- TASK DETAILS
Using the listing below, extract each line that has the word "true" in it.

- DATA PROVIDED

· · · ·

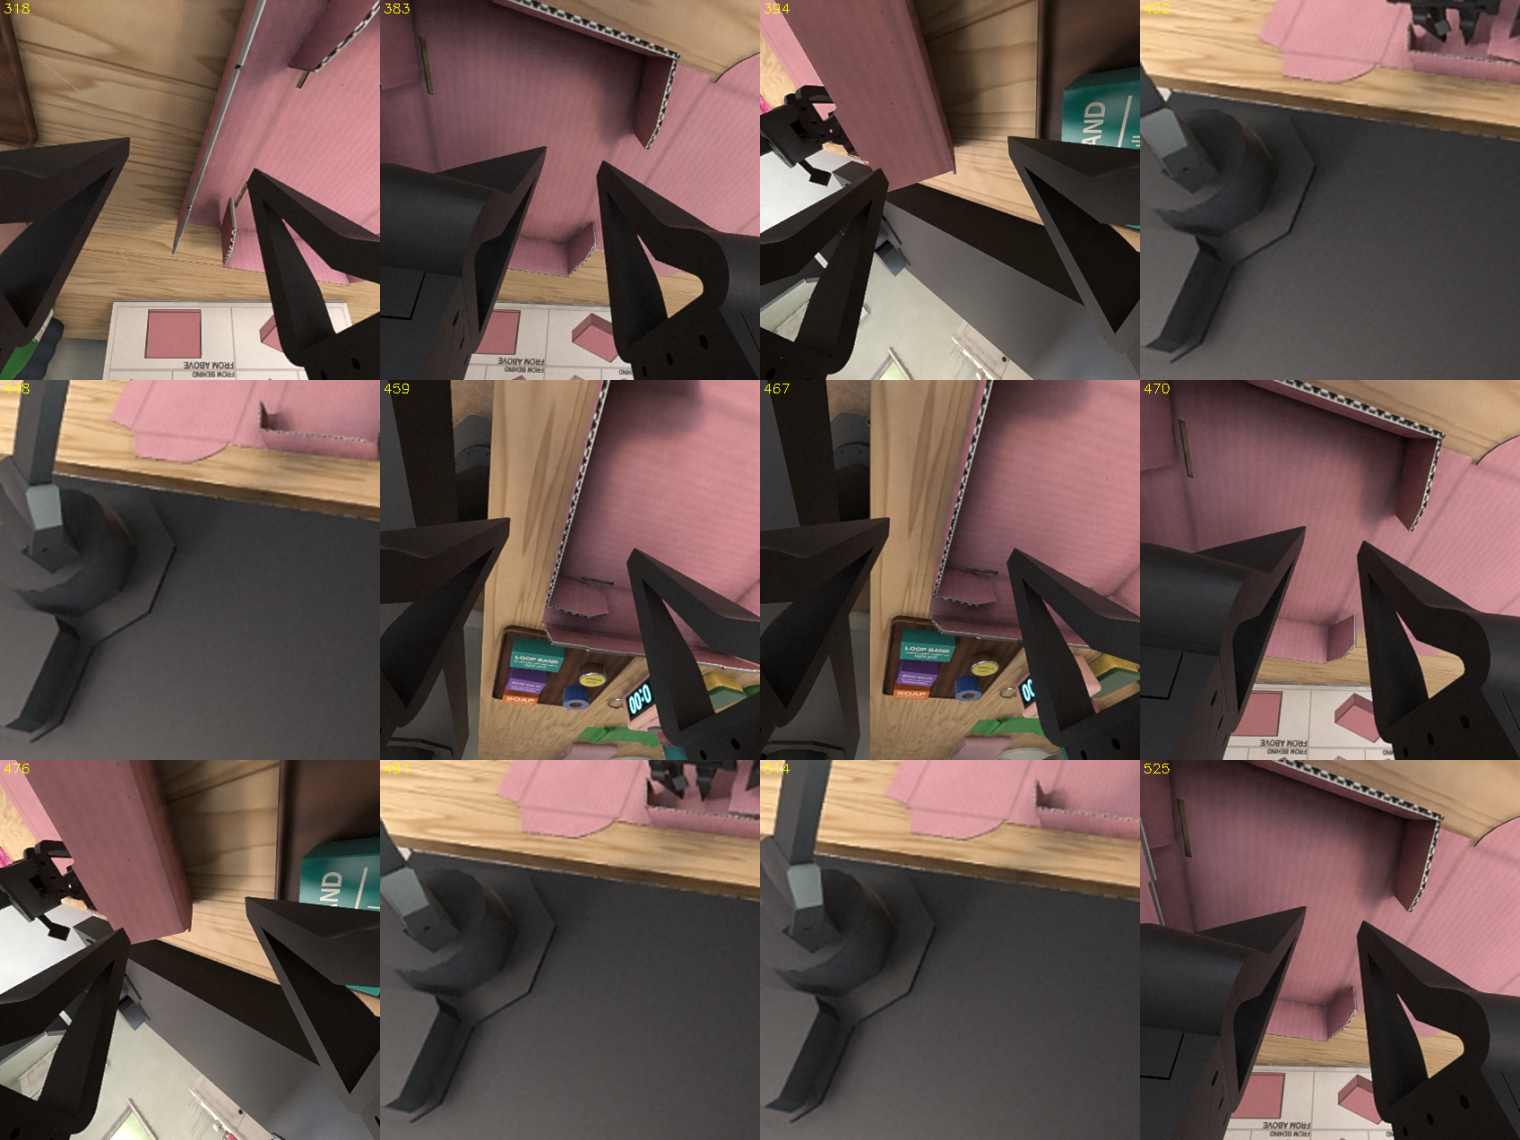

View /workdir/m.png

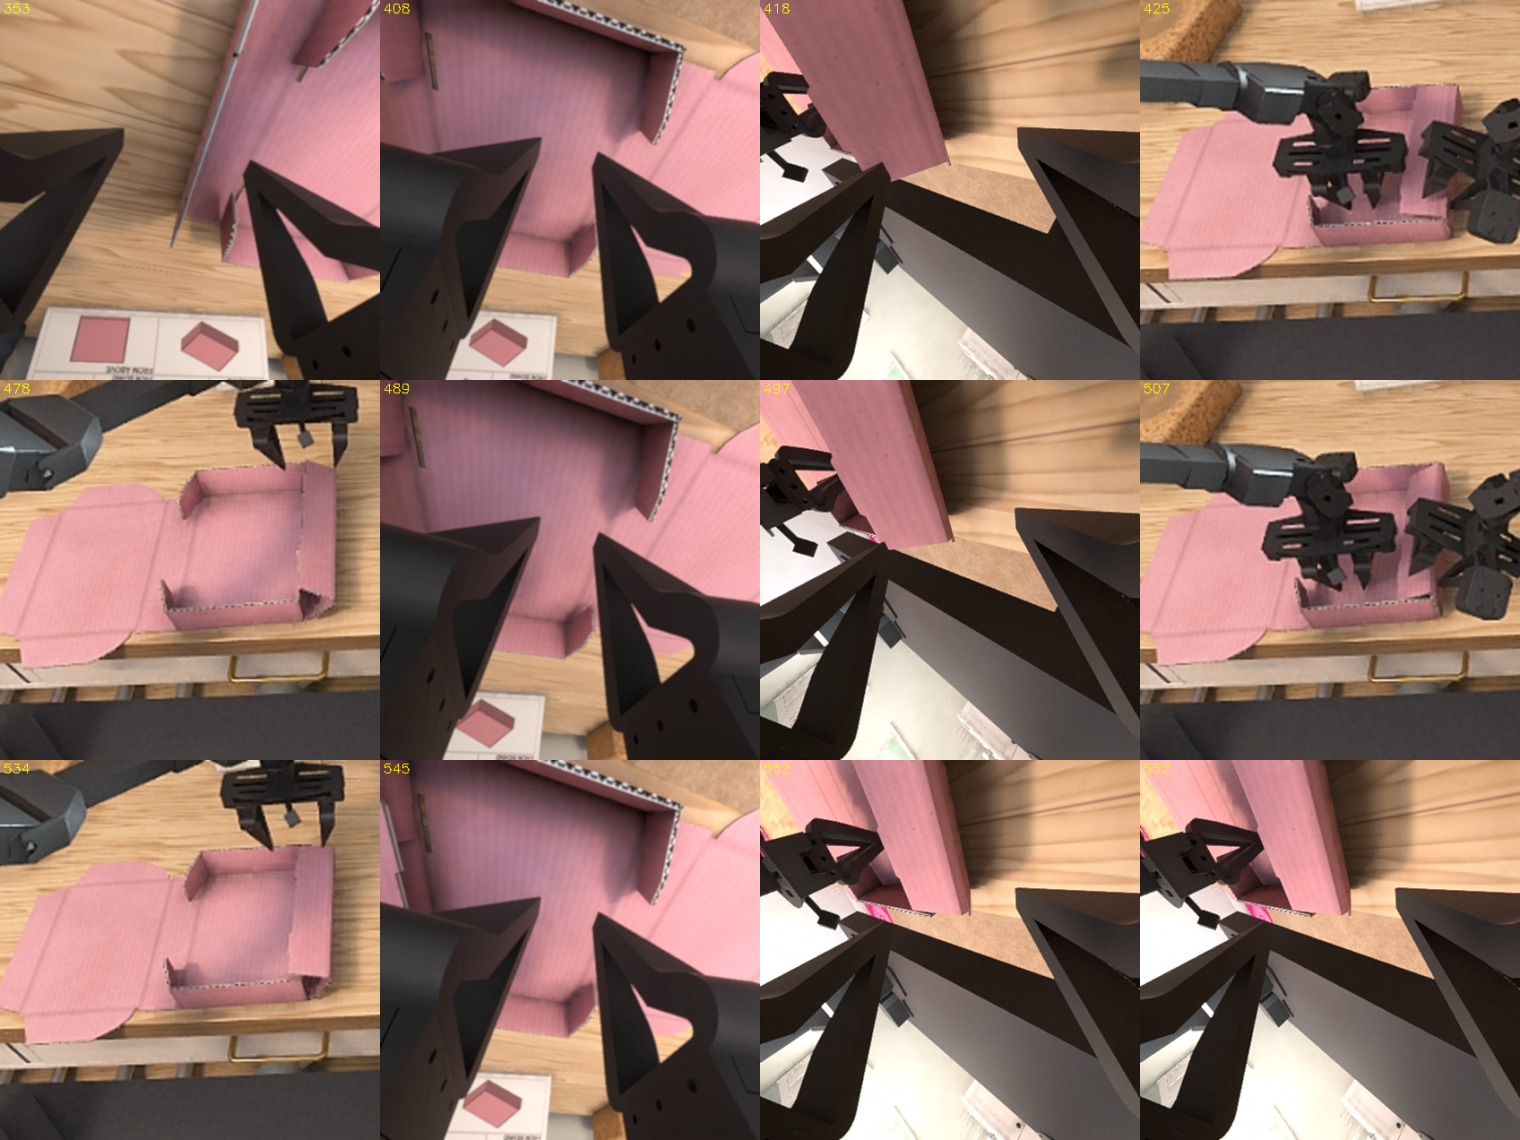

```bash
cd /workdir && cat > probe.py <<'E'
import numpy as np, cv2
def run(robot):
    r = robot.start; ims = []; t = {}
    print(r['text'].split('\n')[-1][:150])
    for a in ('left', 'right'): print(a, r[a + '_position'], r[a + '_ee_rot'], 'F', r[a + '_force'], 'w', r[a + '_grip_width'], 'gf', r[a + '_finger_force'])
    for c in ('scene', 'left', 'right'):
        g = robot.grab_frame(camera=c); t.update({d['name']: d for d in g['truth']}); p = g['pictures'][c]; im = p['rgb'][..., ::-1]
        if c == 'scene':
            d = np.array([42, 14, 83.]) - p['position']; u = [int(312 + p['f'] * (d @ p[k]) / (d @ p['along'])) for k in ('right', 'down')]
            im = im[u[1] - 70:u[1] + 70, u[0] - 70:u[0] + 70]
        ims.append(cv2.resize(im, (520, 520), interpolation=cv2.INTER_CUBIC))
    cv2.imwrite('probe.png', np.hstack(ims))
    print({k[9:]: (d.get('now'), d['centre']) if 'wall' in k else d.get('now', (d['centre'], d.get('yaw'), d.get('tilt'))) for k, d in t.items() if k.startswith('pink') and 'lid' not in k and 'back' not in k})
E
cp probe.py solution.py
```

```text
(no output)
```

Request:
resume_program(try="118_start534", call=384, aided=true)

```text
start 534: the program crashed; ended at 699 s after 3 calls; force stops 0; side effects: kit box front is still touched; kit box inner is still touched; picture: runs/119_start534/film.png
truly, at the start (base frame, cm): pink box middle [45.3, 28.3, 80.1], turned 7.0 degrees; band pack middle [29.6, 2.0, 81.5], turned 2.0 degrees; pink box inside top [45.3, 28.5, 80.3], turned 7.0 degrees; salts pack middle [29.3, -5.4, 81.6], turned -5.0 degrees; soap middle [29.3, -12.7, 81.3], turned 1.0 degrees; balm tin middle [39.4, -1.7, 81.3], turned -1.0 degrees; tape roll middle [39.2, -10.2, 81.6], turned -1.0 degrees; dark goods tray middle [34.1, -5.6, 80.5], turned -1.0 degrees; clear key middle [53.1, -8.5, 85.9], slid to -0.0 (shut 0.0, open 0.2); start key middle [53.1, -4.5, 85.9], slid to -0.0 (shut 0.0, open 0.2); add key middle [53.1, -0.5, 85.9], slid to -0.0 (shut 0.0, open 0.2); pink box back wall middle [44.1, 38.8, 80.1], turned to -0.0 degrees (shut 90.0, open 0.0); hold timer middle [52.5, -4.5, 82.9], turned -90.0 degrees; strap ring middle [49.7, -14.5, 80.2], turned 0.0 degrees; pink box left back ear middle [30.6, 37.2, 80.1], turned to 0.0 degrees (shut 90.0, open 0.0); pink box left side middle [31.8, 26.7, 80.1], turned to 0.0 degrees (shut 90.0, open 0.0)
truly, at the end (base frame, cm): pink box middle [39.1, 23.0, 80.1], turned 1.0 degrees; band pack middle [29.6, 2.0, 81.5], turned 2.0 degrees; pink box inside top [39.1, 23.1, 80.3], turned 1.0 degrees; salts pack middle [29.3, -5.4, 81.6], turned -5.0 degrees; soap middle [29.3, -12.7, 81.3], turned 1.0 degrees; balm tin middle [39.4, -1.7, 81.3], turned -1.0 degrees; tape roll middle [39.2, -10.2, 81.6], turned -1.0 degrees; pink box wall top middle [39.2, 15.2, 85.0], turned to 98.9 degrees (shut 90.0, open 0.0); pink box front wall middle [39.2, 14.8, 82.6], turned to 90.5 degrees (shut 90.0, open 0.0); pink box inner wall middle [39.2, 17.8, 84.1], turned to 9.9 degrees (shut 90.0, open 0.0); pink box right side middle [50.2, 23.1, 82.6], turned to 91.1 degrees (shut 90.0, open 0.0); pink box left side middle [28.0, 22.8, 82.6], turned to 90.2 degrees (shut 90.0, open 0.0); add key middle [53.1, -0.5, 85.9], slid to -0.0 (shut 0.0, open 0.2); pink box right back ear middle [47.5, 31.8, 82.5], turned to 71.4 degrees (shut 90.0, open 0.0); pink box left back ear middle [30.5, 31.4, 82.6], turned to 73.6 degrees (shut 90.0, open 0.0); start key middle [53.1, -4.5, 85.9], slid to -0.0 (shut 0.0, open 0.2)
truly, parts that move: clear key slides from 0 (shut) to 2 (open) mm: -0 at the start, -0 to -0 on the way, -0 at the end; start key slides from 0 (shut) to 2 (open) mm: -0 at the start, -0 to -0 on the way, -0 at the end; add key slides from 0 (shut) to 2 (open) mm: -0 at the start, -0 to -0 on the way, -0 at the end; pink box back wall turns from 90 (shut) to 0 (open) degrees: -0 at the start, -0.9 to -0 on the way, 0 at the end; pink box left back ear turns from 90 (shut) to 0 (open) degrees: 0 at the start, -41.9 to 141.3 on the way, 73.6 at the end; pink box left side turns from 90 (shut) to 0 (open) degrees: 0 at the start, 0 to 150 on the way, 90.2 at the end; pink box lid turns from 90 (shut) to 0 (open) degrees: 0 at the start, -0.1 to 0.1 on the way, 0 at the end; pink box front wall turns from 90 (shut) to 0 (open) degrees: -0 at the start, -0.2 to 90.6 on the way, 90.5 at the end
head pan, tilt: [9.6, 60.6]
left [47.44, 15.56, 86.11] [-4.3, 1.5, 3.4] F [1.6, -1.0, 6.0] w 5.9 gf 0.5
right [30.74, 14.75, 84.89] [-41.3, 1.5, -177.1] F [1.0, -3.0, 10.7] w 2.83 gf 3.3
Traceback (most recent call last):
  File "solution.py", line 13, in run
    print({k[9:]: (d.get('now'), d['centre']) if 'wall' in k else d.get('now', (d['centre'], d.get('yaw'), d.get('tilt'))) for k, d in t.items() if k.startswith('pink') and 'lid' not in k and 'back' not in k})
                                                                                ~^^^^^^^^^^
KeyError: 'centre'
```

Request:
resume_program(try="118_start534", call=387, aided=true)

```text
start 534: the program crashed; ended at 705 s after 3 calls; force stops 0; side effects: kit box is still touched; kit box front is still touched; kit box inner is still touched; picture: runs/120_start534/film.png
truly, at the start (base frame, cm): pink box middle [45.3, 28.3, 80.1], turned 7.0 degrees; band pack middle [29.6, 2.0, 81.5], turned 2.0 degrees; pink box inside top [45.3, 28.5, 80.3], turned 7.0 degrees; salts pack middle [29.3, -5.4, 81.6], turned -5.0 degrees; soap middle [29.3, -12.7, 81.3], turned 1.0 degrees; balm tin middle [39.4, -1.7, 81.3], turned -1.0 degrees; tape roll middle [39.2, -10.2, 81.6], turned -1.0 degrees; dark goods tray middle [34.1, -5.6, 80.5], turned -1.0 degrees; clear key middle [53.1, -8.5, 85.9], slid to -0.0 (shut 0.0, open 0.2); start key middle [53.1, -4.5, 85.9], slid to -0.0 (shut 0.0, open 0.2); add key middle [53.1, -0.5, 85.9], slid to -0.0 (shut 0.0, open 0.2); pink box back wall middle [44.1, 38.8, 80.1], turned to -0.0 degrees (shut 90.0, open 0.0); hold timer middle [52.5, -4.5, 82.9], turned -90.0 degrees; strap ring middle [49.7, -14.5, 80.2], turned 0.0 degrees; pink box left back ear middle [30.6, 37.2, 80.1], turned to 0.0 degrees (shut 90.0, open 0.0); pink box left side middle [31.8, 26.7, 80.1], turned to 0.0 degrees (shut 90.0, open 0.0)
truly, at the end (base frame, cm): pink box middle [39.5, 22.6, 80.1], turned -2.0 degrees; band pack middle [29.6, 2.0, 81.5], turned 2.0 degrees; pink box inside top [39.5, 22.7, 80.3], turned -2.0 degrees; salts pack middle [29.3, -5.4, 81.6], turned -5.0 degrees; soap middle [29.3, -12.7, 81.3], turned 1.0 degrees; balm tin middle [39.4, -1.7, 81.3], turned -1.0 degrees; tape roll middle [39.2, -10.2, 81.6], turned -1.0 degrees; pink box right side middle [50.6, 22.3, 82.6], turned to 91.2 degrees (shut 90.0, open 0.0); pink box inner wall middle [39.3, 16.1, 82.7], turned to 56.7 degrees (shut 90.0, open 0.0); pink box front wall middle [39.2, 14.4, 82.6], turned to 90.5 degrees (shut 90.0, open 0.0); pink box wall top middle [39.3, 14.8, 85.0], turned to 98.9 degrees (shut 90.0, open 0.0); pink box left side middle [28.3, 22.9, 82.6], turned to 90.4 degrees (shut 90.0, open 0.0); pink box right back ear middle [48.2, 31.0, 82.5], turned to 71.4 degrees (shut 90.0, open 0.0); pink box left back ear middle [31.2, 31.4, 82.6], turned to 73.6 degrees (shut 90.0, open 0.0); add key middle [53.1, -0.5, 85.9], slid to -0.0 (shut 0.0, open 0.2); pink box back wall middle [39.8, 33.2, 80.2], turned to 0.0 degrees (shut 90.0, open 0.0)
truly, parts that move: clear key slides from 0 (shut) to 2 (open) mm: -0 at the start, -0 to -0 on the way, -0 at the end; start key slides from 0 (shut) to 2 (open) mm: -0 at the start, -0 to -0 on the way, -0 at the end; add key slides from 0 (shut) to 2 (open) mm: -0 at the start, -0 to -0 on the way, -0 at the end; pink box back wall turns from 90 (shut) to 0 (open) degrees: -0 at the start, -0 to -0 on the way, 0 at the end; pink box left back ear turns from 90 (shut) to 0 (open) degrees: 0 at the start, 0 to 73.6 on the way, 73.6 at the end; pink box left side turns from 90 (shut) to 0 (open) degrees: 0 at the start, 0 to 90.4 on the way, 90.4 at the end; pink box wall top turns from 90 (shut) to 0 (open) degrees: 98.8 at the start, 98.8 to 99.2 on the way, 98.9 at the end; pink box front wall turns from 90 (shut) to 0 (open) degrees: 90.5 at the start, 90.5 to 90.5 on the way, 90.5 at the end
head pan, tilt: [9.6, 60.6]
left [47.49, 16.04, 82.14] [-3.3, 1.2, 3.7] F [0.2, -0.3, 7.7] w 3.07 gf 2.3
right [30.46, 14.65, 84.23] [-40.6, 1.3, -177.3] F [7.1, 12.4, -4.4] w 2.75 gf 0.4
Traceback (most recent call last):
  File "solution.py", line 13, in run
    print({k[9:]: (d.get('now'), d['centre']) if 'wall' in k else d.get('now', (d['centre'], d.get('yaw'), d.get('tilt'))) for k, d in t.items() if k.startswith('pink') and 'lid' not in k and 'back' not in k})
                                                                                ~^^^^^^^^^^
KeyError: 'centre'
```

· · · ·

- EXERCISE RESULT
resume_program(try="118_start534", call=384, aided=true)
resume_program(try="118_start534", call=387, aided=true)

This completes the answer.